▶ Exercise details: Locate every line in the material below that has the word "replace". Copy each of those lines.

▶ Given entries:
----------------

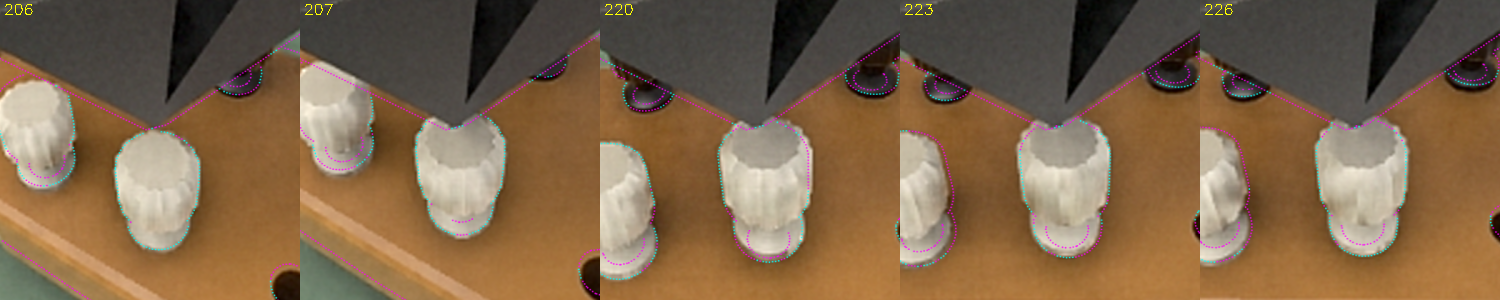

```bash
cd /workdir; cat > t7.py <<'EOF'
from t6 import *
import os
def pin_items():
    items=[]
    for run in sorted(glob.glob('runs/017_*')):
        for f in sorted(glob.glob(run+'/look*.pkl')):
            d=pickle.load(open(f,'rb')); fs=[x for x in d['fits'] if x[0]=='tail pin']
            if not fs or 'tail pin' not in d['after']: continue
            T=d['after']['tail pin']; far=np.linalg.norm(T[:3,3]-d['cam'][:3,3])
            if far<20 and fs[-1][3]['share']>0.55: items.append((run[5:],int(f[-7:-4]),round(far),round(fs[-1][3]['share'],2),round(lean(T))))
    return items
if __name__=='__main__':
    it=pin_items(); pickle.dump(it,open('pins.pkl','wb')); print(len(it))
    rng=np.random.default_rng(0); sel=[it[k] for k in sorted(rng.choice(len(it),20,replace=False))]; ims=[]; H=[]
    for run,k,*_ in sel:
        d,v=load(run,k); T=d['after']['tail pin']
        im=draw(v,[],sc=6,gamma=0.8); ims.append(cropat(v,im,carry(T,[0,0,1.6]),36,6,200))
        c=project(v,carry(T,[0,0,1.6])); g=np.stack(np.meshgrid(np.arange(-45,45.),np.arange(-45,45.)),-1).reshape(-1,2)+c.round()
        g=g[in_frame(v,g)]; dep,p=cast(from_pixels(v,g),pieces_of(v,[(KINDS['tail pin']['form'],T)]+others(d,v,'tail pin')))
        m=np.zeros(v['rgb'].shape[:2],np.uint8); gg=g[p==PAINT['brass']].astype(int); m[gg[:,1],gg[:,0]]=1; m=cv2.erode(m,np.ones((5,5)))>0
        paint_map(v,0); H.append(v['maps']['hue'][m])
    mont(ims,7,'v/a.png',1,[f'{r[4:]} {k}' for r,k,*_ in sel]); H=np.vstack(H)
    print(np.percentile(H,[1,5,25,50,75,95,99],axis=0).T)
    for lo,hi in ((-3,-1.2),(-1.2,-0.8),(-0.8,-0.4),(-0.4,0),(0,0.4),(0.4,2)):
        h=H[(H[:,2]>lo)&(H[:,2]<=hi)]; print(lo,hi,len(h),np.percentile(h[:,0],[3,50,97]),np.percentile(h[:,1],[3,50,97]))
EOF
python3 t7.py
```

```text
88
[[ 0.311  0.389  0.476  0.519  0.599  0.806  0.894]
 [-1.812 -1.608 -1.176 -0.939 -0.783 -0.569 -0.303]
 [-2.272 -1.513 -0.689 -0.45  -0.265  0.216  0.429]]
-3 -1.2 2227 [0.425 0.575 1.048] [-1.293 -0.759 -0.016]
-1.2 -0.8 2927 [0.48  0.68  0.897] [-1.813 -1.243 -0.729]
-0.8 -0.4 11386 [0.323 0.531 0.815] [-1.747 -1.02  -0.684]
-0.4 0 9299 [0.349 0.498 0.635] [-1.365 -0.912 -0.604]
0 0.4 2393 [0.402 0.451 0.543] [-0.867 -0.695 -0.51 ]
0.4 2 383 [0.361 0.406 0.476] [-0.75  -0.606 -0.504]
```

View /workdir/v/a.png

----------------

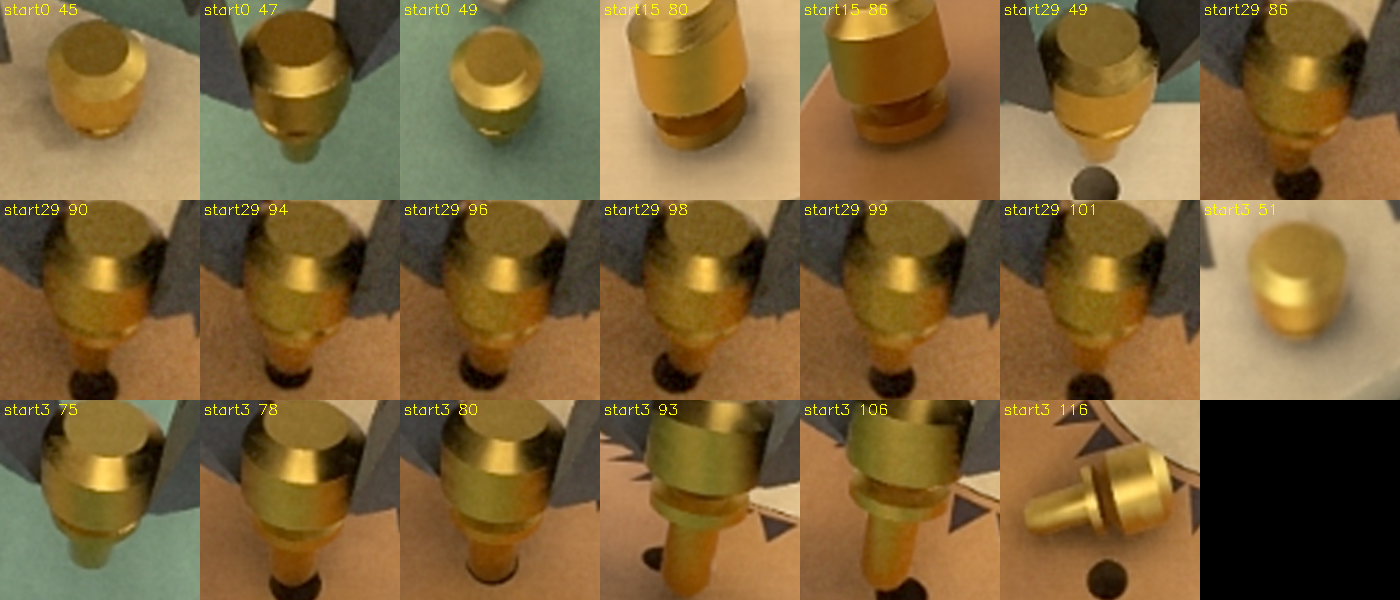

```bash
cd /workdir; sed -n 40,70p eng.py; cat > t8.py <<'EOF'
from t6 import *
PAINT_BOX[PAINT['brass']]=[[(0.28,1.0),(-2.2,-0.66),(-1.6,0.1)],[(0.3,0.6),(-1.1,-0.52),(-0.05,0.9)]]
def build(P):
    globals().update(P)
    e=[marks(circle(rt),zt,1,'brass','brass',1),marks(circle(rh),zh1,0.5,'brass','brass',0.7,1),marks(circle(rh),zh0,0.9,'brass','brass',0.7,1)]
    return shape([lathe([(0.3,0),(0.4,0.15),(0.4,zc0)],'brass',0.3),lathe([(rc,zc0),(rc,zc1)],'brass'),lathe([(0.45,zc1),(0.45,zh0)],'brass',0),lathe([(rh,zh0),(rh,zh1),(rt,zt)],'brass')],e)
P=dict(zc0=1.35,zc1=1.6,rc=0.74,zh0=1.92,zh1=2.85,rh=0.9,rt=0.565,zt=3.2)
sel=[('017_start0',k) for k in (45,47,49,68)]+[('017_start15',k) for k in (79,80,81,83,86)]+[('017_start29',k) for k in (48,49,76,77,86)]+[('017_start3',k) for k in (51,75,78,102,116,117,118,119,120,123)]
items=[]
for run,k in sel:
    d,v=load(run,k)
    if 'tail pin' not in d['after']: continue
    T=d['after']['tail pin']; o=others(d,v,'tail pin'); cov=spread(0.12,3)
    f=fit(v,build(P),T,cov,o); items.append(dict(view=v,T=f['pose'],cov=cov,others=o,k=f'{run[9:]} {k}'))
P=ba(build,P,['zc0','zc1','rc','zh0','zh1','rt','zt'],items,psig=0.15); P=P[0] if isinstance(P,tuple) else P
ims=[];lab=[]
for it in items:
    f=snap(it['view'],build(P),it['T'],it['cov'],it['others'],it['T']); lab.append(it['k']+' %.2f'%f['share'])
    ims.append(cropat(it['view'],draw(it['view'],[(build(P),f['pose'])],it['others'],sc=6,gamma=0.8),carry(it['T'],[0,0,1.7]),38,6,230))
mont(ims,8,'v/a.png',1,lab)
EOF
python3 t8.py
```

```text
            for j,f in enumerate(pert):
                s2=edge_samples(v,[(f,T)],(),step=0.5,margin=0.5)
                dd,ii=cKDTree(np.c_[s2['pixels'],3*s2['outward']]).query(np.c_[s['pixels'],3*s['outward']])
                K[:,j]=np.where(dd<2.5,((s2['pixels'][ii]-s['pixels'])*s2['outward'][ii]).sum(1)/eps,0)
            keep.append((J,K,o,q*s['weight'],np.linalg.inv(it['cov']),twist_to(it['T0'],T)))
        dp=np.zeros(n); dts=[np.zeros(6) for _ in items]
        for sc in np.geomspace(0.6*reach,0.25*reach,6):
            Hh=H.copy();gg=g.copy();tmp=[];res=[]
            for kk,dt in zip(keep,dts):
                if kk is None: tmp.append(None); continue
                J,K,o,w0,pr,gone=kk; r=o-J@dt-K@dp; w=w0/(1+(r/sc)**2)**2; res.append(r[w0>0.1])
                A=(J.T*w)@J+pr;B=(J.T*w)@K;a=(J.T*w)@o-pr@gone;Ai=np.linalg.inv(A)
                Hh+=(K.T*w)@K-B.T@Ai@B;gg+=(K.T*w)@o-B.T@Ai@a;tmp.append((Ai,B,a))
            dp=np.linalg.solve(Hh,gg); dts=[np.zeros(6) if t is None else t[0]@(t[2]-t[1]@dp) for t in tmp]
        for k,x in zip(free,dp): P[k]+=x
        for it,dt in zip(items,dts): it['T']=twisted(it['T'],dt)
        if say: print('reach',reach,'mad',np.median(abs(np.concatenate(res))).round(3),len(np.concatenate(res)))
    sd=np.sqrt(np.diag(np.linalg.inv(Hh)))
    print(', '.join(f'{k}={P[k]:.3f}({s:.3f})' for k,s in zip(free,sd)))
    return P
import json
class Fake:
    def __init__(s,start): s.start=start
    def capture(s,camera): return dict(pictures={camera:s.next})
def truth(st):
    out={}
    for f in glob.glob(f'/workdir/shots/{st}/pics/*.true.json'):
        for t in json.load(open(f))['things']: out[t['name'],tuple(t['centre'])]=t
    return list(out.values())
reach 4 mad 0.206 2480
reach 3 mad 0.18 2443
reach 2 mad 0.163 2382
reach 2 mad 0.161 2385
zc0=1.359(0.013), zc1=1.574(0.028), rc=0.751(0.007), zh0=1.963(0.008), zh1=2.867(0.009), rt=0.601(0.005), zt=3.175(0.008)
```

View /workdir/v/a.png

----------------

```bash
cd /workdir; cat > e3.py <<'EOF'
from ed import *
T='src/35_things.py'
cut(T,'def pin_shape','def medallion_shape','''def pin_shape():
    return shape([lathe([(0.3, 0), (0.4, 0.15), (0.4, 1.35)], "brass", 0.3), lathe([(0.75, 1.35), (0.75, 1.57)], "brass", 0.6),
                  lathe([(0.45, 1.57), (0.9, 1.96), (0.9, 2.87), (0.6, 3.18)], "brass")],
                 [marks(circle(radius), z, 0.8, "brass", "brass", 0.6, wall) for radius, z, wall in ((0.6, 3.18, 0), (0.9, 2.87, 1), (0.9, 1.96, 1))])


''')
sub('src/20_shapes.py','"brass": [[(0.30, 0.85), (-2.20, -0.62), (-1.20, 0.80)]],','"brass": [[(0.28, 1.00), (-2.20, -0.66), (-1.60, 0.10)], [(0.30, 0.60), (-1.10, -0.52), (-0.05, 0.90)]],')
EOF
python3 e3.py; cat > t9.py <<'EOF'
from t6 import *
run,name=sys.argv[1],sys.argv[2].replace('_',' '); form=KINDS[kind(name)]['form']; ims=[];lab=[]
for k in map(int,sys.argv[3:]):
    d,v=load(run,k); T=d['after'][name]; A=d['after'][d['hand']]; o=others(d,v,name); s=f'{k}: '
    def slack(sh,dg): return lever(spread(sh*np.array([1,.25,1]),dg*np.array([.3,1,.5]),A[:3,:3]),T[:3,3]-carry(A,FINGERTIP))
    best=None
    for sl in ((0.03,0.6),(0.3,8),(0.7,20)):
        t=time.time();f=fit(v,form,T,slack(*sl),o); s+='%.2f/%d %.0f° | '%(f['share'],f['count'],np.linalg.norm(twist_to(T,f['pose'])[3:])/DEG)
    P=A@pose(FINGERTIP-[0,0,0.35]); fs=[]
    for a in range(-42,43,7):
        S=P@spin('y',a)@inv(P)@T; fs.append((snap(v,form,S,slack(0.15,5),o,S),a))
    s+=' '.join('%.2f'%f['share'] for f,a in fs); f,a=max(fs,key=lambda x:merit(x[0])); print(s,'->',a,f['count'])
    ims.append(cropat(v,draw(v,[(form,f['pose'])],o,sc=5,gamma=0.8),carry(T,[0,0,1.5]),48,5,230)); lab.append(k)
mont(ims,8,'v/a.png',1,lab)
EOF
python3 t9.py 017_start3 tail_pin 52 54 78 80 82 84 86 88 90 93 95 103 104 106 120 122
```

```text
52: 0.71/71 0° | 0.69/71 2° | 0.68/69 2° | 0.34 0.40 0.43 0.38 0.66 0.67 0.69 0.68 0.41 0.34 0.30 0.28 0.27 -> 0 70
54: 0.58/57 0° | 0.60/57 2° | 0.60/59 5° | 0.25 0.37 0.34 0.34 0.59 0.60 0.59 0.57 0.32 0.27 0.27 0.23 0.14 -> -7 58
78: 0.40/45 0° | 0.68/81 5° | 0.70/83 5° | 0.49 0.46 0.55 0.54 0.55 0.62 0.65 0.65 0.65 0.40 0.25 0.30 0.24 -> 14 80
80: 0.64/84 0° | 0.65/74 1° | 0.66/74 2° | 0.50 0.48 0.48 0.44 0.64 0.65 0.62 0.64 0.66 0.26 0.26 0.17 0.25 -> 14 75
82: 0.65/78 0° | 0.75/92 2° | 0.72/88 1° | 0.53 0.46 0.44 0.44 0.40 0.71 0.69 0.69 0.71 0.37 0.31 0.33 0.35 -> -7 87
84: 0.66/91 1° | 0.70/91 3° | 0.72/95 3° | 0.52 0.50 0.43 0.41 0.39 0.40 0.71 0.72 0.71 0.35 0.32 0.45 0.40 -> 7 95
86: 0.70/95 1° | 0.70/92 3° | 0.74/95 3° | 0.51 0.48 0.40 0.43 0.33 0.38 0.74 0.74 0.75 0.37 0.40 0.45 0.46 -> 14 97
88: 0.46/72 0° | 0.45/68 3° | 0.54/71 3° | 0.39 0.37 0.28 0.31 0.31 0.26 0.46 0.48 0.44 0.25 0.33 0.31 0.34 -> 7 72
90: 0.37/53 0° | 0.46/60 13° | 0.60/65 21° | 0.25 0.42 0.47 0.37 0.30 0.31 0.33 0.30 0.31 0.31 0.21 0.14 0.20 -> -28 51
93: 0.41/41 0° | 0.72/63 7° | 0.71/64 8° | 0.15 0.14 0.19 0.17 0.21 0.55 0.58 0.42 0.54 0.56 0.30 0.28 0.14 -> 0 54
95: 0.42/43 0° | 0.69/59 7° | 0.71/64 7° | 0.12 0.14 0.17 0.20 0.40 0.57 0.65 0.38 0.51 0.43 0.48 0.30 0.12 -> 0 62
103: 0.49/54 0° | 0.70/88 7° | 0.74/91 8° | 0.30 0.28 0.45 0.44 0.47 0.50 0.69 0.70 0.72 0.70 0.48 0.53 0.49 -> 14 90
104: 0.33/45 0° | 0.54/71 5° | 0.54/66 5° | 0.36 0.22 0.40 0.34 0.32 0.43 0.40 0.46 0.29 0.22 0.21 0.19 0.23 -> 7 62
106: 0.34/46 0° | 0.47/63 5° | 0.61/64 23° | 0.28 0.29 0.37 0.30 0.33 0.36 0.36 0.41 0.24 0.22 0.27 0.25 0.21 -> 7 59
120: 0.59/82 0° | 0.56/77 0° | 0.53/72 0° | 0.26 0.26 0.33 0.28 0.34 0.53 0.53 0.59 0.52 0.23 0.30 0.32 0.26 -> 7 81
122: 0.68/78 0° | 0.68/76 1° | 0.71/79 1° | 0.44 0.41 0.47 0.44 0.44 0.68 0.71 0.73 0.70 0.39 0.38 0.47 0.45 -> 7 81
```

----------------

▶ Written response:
    rng=np.random.default_rng(0); sel=[it[k] for k in sorted(rng.choice(len(it),20,replace=False))]; ims=[]; H=[]
run,name=sys.argv[1],sys.argv[2].replace('_',' '); form=KINDS[kind(name)]['form']; ims=[];lab=[]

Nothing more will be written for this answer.